A biologist at Washington University in St. Louis has shown that for some fish species, females prefer males with larger sexual organs, and actually choose them for mating. That does not exclude males with an average-sized sex organ, called a gonopodium. These fish out-compete the larger-endowed males in a predator-laden environment because they have a faster burst speed than the males with larger genitalia, who lose out because the size of their organ slows them down, making them ripe for capture by larger fish.

<snip>

 Brian Langerhans, Washington University biology graduate student in Arts & Sciences, has performed studies on mosquitofish (guppy-like fish, about an inch long) and found that female mosquitofish spend 80 percent more time with males who have a large gonopodium.
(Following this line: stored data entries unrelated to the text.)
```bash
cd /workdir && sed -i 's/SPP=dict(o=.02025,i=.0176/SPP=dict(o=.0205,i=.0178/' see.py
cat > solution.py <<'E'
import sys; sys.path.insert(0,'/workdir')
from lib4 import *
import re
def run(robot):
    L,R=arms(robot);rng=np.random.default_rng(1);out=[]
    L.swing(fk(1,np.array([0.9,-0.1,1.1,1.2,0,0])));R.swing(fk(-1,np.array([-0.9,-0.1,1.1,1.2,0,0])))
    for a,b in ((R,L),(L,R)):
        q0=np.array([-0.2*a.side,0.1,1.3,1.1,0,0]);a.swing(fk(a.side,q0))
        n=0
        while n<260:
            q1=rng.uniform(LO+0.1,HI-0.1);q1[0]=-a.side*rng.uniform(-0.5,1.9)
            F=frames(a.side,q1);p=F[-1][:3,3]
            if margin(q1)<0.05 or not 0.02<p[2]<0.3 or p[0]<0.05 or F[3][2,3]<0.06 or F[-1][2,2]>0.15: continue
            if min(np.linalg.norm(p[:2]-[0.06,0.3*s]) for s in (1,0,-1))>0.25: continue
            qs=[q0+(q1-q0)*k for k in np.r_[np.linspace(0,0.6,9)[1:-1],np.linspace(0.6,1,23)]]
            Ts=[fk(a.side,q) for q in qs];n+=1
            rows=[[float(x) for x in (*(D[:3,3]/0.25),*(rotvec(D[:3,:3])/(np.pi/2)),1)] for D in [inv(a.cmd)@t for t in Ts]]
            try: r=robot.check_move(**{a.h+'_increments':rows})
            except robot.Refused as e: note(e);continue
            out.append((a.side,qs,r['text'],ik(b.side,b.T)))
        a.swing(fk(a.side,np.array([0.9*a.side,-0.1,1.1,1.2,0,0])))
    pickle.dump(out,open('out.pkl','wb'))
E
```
“A male with a larger gonopodium has a higher chance of mating, but in a predator environment he has a higher probability of dying,” Langerhans said. “That’s the cost, the tradeoff. On the other hand, we found that in predator-free environments gonopodia size was larger, as there is minimal cost for large genitalia in that environment. Bigger is better for mating, but smaller is better for avoiding predation.”

<snip>

Researchers have thought for about 20 years that the striking diversity of genital form results from post-mating sexual selection, such as sperm competition or cryptic female choice. That is, most evolutionists have believed that for animals with internal fertilization — like the livebearing fish Langerhans studies which don’t lay eggs– selection acting within the female’s body that biases fertilization toward males with a particular genital morphology has been largely responsible for the generation of genital diversity. Langerhans’s finding, however, contradicts that theory: he has shown that female mosquitofish make their choice before mating, and overwhelmingly that choice is made with size being the prize.

(emphasis mine)

So there is a debate. A constant and sometimes heated debate. What the creationist don’t understand is they need to have evidence to join this process.

If there were studies that would show their “scientific” ideas really were better at explaining the data they would be able to join in. If the data did look better – believe it or not, it would be accepted. There is no conspiracy of scientists. They love a good debate.

You can’t just say “because God did it” and expect everyone else to say, “well that is a good one . . . we’ll just stop what we’re doing . . . what fools we were getting all that evidence and stuff.” You can’t.

The problem is that the creationist’s ideas were the ones that got replaced. The world won’t re-flatten for you, and crystal spheres will not re-enclose the Earth just because it makes you more comfortable.